Principal acusado dos atentados de Paris em 2015 nega crime

Os sobreviventes dos atentados e as famílias das vítimas esperam respostas e o interrogatório de Abdeslam representa um momento-chave.

"Eu não matei ninguém e não feri ninguém", afirmou esta quarta-feira (9) Salah Abdeslam, o principal acusado no julgamento dos atentados que causaram 130 mortos em novembro de 2015 em Paris.

"Nem um arranhão", acrescentou este francês de 32 anos, o único integrante vivo dos comandos que atacaram o Stade de France, bares e cafés na capital do país, assim como a casa de espetáculos Bataclan, antes do início do seu interrogatório em tribunal.

O primeiro interrogatório, que se concentra no período anterior ao ataque, pretende esclarecer o processo de radicalização de Abdeslam, que tinha fama de boémio, fã de casinos e boates. Durante a instrução do julgamento, permaneceu quase em silêncio total.

Salah Abdeslam também poderá responder a perguntas sobre a estadia na Síria, no início de 2015, do seu irmão Brahim - que participou do ataque a locais a céu aberto de Paris - e sobre o seu amigo Abdelhamid Abaaoud, que coordenou os atentados.

O tribunal também tentará esclarecer os motivos de uma misteriosa viagem que ele fez à Grécia, com outro dos réus. Mas ele responderá à primeira série de perguntas? Dois dos 14 acusados presentes a julgamento já exerceram o seu direito ao silêncio.

O sueco Osama Krayem recusou-se a falar ao considerar que o processo é uma "farsa". Por sua vez, o belga-marroquino Mohamed Bakkali explicou ao tribunal os motivos do seu silêncio: "As minhas palavras são questionadas a todo o momento, não têm mais valor".

"Desde o início do caso, não param de me caluniar", disse Abdeslam, a quem a justiça deseja "dar uma lição" com as sentenças "extremamente duras" nos casos de terrorismo. Mas isso envia, segundo ele, uma "mensagem".

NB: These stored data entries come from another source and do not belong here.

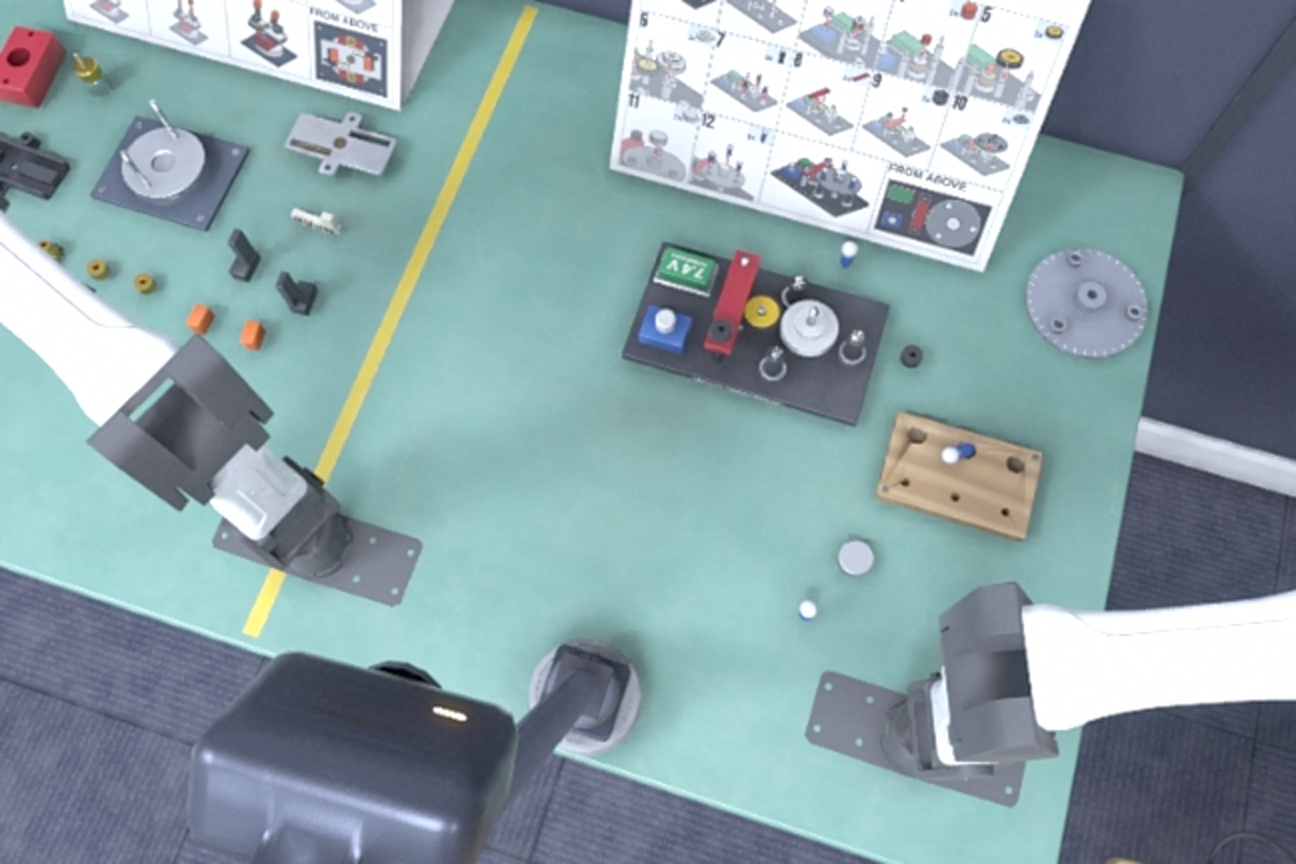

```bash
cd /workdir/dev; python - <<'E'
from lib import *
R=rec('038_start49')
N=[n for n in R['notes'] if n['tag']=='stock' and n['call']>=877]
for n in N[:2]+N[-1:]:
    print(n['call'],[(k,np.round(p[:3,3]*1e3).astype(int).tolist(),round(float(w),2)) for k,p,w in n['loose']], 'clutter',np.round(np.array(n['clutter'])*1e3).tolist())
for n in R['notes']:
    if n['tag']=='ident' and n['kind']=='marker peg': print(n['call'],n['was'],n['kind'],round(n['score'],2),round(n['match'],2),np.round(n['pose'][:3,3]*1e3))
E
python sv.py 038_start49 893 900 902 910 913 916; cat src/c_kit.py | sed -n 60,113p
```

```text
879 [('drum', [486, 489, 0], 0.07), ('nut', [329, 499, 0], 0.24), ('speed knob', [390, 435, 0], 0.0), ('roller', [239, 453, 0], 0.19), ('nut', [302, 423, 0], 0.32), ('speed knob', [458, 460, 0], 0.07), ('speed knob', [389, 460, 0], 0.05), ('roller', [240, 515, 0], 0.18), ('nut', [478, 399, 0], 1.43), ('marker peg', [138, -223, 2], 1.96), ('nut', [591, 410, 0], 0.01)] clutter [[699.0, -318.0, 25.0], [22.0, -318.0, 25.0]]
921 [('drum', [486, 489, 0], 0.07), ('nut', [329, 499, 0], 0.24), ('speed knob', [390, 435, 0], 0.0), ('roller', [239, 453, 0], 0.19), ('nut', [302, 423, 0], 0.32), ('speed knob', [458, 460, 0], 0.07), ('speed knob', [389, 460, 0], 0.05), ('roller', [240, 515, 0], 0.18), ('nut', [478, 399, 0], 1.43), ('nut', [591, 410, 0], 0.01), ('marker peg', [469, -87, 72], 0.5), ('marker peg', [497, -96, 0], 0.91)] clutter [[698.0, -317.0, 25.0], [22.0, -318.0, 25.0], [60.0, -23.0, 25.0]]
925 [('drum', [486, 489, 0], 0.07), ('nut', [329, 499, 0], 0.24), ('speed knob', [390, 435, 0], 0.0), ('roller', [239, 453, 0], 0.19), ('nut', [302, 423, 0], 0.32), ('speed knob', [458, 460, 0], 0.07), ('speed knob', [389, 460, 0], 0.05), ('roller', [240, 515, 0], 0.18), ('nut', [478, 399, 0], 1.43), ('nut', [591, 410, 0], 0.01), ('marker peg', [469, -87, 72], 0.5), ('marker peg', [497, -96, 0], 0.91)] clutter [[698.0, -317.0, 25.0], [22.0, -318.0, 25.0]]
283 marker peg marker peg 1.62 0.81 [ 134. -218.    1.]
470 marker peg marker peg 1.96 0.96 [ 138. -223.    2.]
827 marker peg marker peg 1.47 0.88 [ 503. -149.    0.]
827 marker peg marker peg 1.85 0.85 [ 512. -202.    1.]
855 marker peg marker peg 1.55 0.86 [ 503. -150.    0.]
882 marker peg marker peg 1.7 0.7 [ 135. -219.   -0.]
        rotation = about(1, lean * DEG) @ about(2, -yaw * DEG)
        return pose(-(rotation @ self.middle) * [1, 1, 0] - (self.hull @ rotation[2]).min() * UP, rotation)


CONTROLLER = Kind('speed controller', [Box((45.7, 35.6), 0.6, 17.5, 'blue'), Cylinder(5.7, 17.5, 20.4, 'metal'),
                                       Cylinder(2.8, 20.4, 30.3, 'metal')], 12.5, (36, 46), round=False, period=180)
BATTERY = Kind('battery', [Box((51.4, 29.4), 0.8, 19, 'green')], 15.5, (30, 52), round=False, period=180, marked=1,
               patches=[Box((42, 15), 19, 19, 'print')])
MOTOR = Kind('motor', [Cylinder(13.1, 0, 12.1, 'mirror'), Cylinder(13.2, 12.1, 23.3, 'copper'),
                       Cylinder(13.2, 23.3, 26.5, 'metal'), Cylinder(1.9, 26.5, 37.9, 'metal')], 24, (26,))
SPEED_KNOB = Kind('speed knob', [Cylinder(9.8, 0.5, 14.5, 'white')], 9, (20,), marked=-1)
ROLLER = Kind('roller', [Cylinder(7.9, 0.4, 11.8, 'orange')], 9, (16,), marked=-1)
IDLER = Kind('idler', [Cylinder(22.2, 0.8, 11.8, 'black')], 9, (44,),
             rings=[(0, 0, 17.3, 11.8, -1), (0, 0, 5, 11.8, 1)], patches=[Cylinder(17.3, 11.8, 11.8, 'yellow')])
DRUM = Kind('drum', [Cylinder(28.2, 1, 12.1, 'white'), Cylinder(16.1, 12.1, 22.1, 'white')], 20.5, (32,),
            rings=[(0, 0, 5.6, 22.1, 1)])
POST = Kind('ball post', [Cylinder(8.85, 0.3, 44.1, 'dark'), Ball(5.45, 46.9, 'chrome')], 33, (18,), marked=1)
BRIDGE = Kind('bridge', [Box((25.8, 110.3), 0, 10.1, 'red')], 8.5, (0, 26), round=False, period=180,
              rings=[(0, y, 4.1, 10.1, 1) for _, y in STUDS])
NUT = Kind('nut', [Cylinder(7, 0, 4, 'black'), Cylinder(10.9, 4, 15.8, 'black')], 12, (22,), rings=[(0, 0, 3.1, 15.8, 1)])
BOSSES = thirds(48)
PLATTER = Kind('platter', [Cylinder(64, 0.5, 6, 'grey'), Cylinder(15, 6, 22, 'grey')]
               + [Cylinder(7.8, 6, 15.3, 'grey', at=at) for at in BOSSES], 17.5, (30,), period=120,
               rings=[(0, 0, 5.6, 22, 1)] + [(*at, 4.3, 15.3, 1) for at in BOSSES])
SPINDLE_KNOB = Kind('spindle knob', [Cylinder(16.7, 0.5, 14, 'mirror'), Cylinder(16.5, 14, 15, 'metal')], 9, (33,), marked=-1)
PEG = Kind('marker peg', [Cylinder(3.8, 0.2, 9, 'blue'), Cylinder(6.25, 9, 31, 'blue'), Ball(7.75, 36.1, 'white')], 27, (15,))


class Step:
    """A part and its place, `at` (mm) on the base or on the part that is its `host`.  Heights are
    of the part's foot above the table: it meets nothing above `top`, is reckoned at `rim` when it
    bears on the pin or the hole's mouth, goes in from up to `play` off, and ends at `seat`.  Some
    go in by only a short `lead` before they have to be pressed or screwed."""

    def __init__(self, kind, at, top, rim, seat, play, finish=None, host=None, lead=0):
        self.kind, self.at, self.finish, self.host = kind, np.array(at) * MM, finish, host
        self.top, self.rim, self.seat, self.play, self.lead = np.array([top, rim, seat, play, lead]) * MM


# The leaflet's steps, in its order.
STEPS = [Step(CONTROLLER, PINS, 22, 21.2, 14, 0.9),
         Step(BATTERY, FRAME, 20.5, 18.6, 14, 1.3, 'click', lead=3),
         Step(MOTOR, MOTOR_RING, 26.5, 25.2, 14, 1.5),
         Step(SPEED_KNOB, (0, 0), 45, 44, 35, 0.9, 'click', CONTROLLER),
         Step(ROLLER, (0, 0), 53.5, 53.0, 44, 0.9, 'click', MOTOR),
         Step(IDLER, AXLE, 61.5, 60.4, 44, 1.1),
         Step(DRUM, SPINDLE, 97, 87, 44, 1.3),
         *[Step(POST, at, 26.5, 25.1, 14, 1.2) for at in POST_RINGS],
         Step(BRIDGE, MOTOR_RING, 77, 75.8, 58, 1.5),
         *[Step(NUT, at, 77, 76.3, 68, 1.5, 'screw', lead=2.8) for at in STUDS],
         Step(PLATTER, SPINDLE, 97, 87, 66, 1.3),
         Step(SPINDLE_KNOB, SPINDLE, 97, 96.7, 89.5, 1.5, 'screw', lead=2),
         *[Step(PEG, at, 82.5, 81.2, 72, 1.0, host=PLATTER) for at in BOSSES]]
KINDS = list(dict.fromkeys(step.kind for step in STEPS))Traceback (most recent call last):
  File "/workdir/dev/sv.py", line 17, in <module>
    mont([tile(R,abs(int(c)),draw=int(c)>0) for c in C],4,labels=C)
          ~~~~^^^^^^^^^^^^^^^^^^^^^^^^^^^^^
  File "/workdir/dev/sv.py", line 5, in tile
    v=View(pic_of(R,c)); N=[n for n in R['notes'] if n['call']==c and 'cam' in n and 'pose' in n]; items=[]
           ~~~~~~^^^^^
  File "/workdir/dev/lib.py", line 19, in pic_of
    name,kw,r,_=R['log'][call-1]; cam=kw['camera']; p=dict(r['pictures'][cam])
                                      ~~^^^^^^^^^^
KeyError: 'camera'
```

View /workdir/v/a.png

"No futuro, quando um indivíduo entrar no metro ou num autocarro com uma mala cheia de 50 quilos de explosivos e no último momento afirmar 'vou desistir', ele saberá que não tem o direito, que em caso contrário será preso ou morto", acrescentou.

Os sobreviventes dos atentados e as famílias das vítimas esperam respostas e o interrogatório de Abdeslam representa um momento-chave.

"Quando olho para ele, sinto incompreensão. Como ele conseguiu fazer aquilo? (...) O julgamento vai terminar sem que nenhum de nós realmente compreenda", declarou ao canal France 2 Philippe Duperron, que perdeu o filho Thomas nos atentados e lidera uma associação de vítimas.

Em 8 de setembro, na abertura do julgamento, Abdeslam apresentou-se como "combatente" do grupo jihadista Estado Islâmico. Mais tarde, considerou que o atentado foi "inevitável" devido às intervenções militares de França na Síria, ao mesmo tempo que fez um apelo ao "diálogo" para evitar novos ataques.

Nesta quarta-feira, justificou novamente a sua pertença ao Estado Islâmico. "Vejo como (o presidente sírio) Bashar al Assad trata seu povo, mata crianças, mata inocentes. Eu apio o Estado Islâmico, amo-os", declarou o homem vestido com uma camisa branca e as mãos cruzadas.

O interrogatório de Abdeslam está previsto durar dois dias. Neste primeiro dia, esperava-se o depoimento da sua mãe, irmã e da sua ex-namorada. No entanto, o presidente do tribunal Jean-Louis Périès, anunciou a sua ausência.

Salah Abdeslam costuma manter-se impassível quando o tribunal fala dele. No início de novembro, quando a sua personalidade foi abordada, ele aceitou responder à maioria das perguntas para descrever uma vida "simples", mas sem se prolongar.

Embora "não tenha expressado nenhum arrependimento" e repete "como um papagaio" os mesmos argumentos que todos os indivíduos "radicalizados", a sua "personalidade anterior não parece ter desaparecido por completo", estimam os autores de um relatório psicológico do acusado.

No entanto, quando a esposa de outro réu começou a chorar no tribunal, ele abaixou a cabeça. Abdeslam "roubou uma parte da minha vida", disse a esposa de Mohammed Amri.